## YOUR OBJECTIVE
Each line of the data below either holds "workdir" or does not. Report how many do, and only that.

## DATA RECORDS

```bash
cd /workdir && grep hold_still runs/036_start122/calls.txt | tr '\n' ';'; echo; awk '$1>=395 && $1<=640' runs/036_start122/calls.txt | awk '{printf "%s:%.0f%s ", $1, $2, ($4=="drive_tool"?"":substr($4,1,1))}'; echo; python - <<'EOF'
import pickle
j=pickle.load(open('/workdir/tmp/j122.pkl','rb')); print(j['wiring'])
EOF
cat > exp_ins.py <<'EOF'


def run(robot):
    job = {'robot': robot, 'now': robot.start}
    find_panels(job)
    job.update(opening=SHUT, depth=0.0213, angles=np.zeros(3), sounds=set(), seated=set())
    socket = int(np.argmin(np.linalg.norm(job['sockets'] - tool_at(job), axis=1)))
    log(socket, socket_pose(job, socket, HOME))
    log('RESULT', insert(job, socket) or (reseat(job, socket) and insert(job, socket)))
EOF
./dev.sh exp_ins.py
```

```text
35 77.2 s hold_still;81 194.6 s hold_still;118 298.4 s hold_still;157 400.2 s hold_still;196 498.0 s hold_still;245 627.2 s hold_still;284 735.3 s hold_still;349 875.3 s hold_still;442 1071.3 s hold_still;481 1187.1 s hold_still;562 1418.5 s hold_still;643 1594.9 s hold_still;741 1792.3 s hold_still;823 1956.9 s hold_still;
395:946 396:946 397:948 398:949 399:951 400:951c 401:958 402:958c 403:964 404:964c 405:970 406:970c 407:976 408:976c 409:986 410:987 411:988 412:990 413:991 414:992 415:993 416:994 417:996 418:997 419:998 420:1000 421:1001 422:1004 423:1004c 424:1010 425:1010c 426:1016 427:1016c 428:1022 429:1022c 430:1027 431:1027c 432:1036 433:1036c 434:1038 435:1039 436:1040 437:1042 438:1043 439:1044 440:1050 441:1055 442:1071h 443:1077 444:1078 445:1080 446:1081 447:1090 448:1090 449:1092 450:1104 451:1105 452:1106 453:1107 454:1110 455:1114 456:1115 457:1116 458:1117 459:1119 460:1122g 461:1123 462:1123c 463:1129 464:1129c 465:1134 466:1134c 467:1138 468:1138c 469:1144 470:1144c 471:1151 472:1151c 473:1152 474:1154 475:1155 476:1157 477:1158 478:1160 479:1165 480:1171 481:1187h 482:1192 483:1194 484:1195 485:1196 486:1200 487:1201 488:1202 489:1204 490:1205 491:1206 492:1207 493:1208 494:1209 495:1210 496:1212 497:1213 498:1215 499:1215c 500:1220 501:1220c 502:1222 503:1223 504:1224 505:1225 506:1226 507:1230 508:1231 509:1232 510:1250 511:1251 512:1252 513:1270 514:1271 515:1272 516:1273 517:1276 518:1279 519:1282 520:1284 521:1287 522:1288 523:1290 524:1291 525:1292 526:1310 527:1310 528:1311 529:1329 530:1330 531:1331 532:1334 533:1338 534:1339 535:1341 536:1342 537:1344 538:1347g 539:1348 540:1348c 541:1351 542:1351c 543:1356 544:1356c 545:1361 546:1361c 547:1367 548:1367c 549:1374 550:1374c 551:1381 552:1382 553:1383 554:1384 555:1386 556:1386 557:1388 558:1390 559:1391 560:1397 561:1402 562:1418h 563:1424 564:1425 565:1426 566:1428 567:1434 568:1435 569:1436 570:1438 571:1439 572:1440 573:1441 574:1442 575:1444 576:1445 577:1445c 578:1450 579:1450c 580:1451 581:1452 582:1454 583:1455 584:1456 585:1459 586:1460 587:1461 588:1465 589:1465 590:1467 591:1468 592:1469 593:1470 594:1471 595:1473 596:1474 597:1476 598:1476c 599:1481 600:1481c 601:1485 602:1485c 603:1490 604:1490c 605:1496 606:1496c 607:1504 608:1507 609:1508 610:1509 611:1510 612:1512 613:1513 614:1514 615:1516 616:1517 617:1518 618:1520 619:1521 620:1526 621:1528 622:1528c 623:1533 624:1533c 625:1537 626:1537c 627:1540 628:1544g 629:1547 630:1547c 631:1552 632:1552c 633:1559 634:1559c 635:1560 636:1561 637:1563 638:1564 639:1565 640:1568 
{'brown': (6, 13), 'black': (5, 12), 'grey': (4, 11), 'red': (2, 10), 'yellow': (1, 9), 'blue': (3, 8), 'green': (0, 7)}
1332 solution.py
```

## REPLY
2